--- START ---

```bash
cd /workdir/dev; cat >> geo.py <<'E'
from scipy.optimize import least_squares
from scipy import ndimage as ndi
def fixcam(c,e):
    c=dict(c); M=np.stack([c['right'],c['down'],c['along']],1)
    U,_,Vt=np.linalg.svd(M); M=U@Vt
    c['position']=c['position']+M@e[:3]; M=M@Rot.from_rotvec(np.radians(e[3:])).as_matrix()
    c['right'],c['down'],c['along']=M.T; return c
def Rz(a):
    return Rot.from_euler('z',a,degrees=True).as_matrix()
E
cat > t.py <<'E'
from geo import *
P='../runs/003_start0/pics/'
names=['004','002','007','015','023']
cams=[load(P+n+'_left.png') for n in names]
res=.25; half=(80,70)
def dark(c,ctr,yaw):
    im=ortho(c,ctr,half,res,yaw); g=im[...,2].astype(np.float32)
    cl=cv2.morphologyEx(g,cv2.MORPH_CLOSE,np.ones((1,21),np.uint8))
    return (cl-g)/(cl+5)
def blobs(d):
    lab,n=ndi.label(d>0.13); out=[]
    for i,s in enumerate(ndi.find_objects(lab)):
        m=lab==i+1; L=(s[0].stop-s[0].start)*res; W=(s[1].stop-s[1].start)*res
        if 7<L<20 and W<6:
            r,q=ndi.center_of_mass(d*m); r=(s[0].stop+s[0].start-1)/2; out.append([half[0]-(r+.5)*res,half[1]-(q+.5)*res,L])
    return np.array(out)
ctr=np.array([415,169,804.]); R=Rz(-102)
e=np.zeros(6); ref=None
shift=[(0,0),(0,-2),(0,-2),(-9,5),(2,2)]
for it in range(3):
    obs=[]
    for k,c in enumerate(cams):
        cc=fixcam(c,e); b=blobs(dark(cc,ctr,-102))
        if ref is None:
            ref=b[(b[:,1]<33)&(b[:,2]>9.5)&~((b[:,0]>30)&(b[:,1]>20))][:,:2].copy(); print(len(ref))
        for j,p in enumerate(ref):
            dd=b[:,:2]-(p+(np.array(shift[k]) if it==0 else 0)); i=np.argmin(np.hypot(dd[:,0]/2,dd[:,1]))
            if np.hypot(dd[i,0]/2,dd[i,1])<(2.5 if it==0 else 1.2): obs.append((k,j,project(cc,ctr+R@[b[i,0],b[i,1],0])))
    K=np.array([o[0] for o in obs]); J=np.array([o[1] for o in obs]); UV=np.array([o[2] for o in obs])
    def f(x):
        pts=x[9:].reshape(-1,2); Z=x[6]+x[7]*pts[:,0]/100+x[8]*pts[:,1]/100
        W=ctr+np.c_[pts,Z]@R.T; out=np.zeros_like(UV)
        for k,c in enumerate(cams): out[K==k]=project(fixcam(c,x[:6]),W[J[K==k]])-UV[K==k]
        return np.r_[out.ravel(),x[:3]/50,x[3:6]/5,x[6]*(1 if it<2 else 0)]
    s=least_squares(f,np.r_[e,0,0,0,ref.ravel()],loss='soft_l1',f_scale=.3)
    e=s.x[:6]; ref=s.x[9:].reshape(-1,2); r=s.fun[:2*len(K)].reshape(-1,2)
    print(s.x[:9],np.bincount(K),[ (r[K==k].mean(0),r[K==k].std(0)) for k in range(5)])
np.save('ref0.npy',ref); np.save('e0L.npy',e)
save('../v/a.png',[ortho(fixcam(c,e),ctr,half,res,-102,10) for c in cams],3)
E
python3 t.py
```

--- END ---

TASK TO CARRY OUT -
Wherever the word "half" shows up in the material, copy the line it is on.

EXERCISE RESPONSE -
res=.25; half=(80,70)
    im=ortho(c,ctr,half,res,yaw); g=im[...,2].astype(np.float32)
            r,q=ndi.center_of_mass(d*m); r=(s[0].stop+s[0].start-1)/2; out.append([half[0]-(r+.5)*res,half[1]-(q+.5)*res,L])
save('../v/a.png',[ortho(fixcam(c,e),ctr,half,res,-102,10) for c in cams],3)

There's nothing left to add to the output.